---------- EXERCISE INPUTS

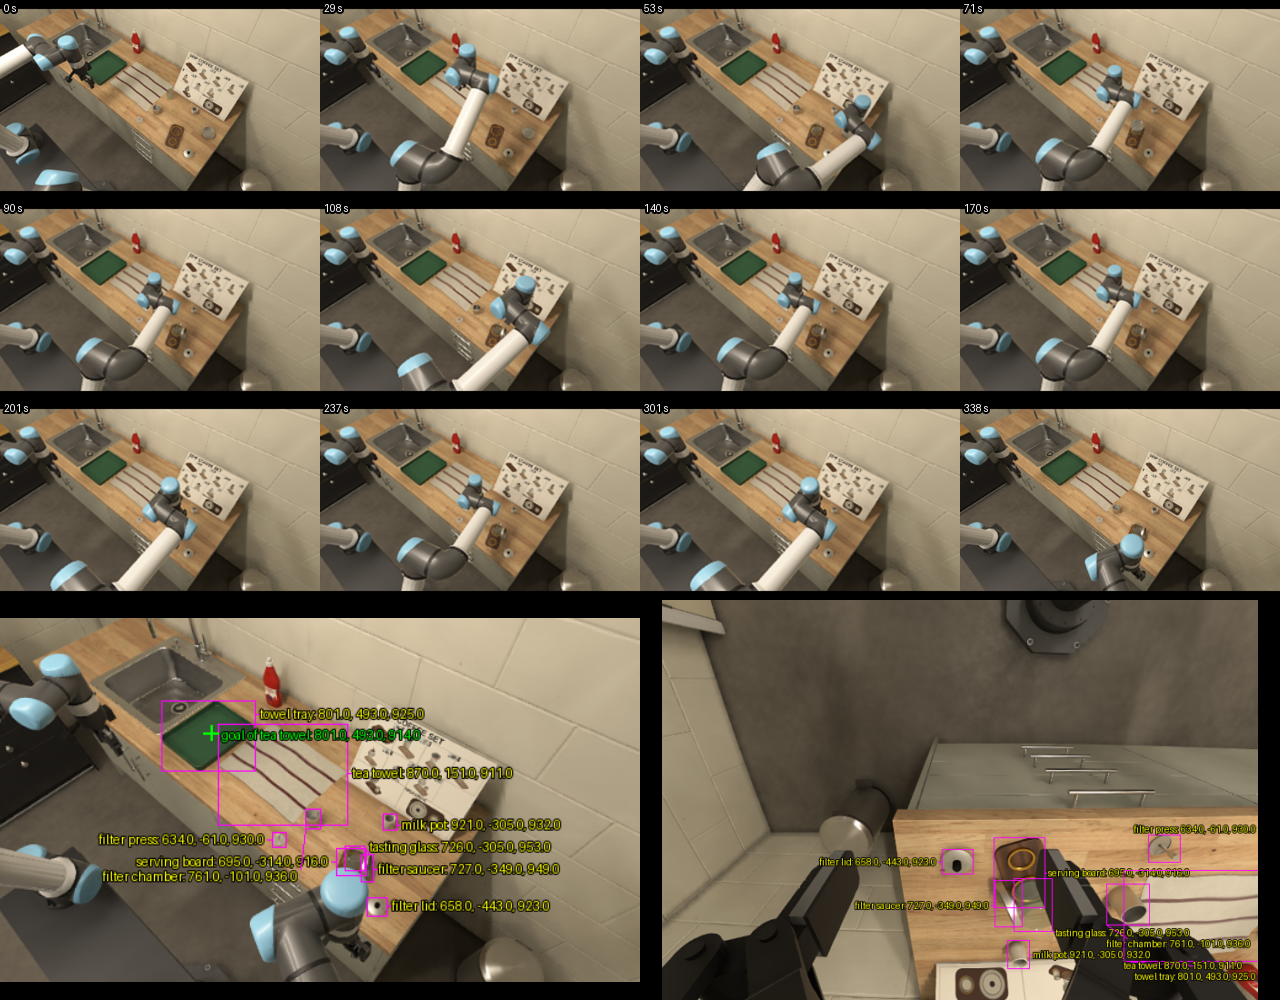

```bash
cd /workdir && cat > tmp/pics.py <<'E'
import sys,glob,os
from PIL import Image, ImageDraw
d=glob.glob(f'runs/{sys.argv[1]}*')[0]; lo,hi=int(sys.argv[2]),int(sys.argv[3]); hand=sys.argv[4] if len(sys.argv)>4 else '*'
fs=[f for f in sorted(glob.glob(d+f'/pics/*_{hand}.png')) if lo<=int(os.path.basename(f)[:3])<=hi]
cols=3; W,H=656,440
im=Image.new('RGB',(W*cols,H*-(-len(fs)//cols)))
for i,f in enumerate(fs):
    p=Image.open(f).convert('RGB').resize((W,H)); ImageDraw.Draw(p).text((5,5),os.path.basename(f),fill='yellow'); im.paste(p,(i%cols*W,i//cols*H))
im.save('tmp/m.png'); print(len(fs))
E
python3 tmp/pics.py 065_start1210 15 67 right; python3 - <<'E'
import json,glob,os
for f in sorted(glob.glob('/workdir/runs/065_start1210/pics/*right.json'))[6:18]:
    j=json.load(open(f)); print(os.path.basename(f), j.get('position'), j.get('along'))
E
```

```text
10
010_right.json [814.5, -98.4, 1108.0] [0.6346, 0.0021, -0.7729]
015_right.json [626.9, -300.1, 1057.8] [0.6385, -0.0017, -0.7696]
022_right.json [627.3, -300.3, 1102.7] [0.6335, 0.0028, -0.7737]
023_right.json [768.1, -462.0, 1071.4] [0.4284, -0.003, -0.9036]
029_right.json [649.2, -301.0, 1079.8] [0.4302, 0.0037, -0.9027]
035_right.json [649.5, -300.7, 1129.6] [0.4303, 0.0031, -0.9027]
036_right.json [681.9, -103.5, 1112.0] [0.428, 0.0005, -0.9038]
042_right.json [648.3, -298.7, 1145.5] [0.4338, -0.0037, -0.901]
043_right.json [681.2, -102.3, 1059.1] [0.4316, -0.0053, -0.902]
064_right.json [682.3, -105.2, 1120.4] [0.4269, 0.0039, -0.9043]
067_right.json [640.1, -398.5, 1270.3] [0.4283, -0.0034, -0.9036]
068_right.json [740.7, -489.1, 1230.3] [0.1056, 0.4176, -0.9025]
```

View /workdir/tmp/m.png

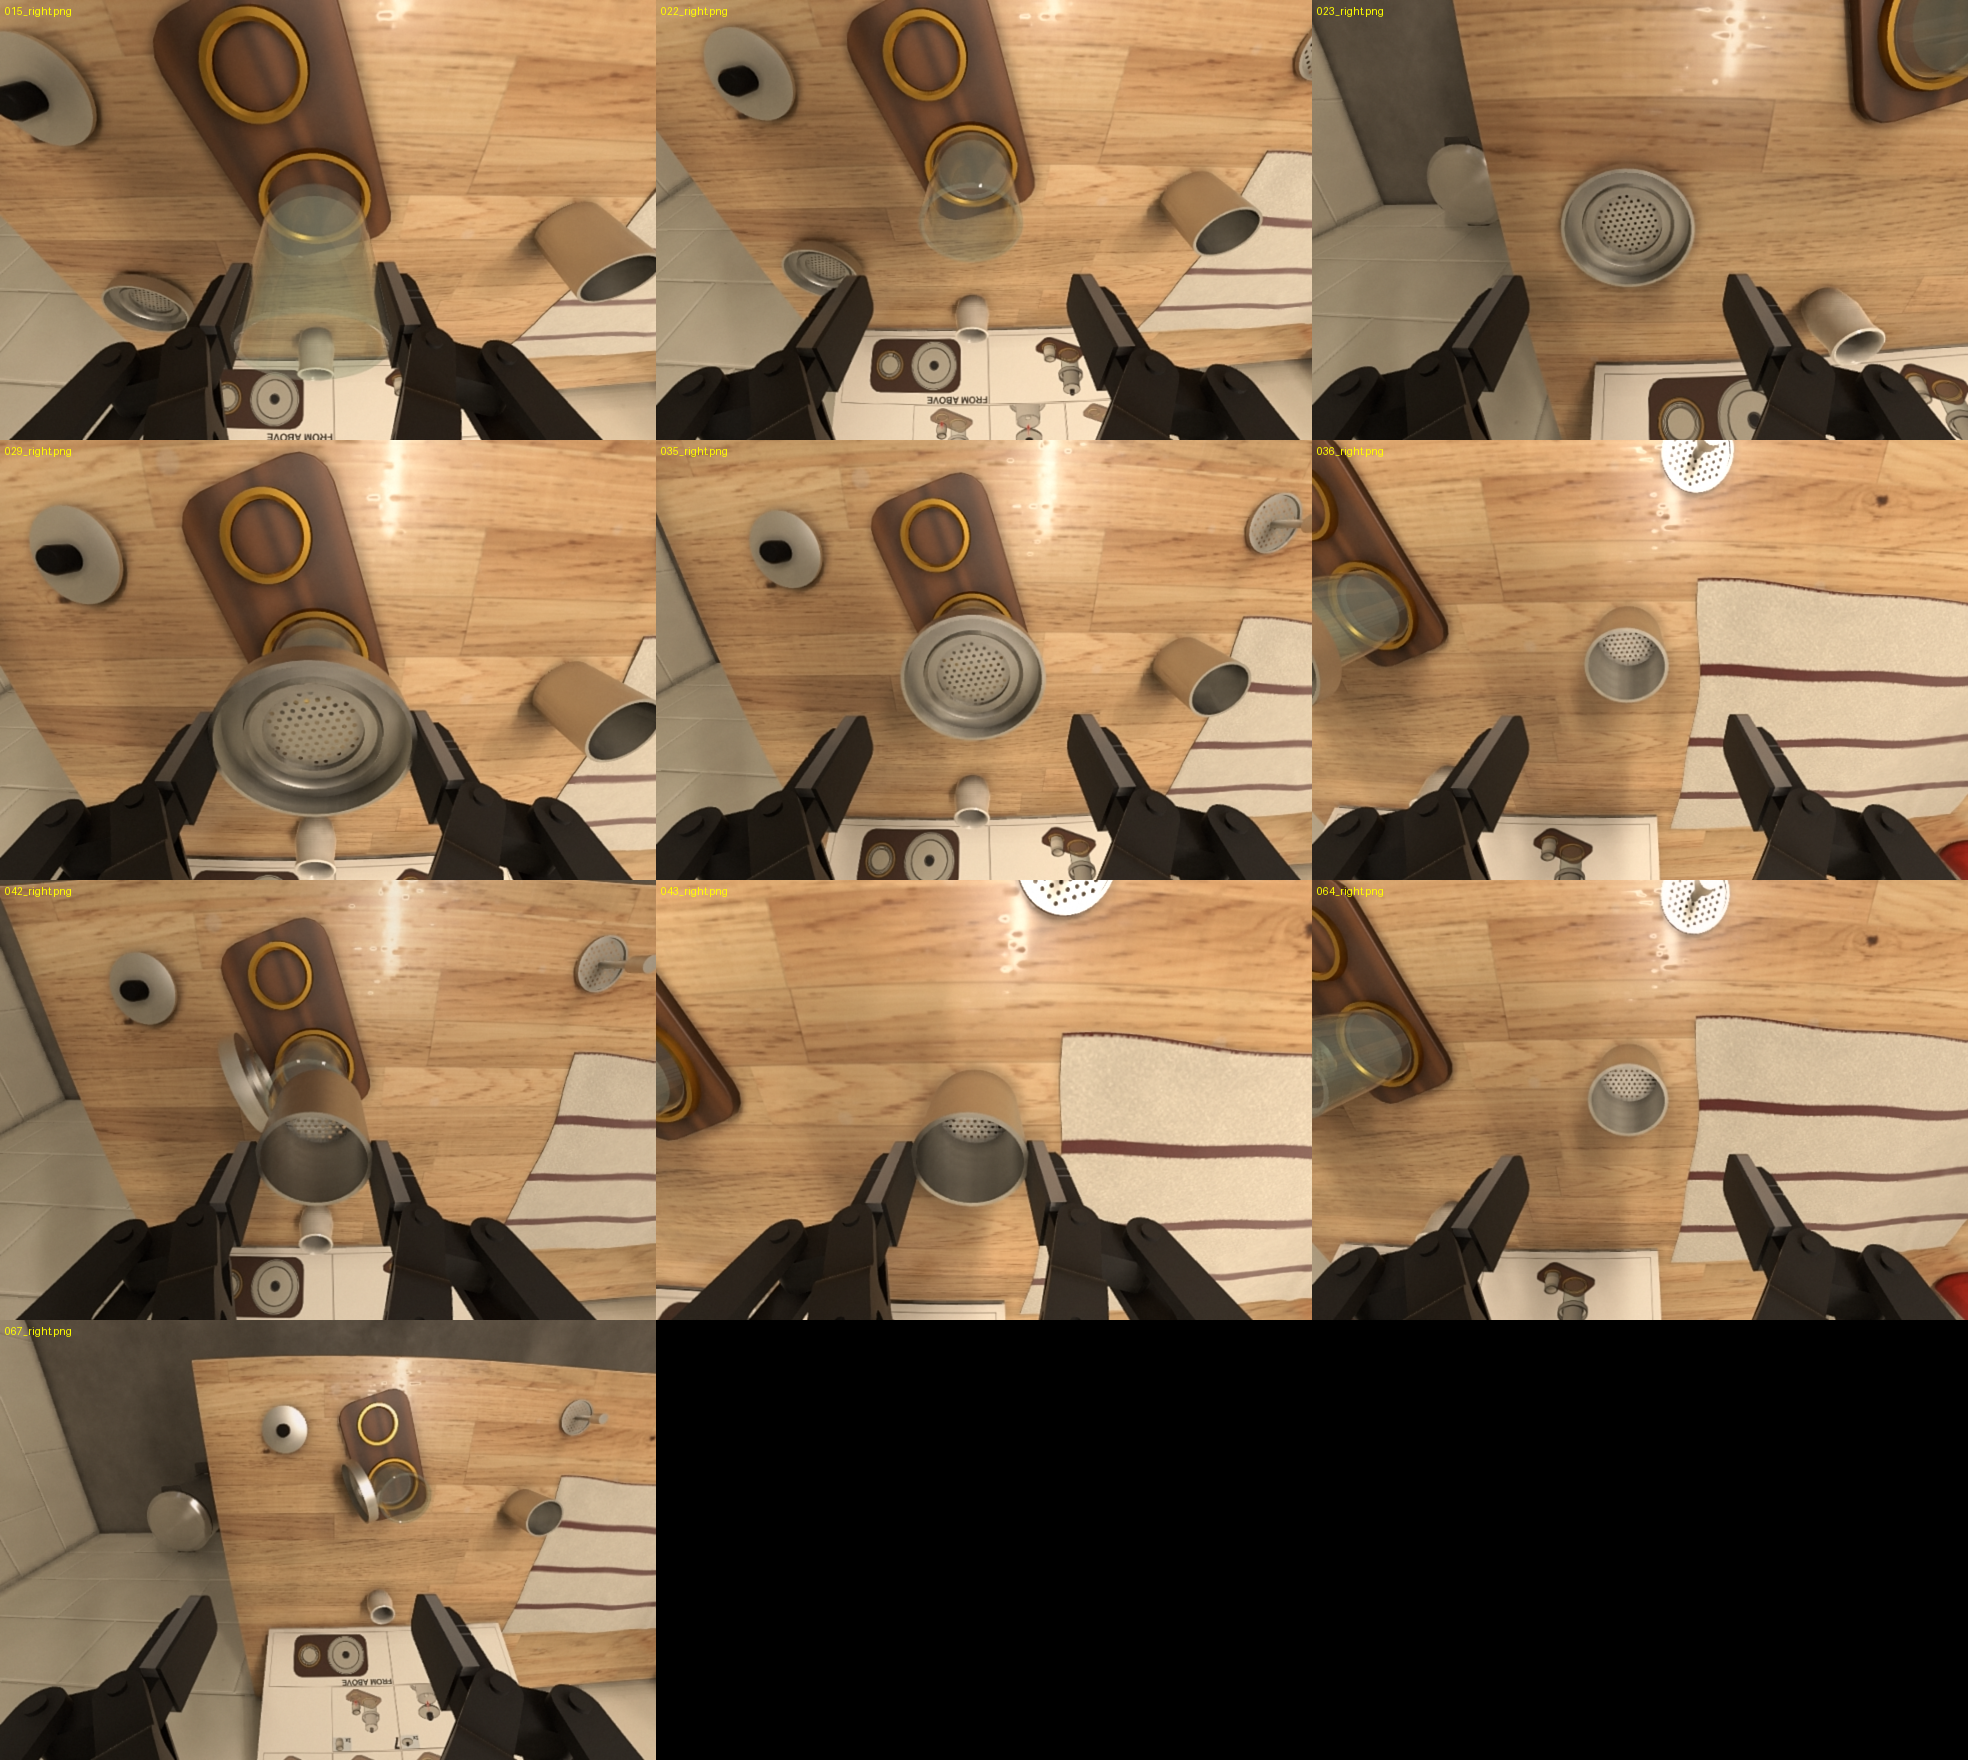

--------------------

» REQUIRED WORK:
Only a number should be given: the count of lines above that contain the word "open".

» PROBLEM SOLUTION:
2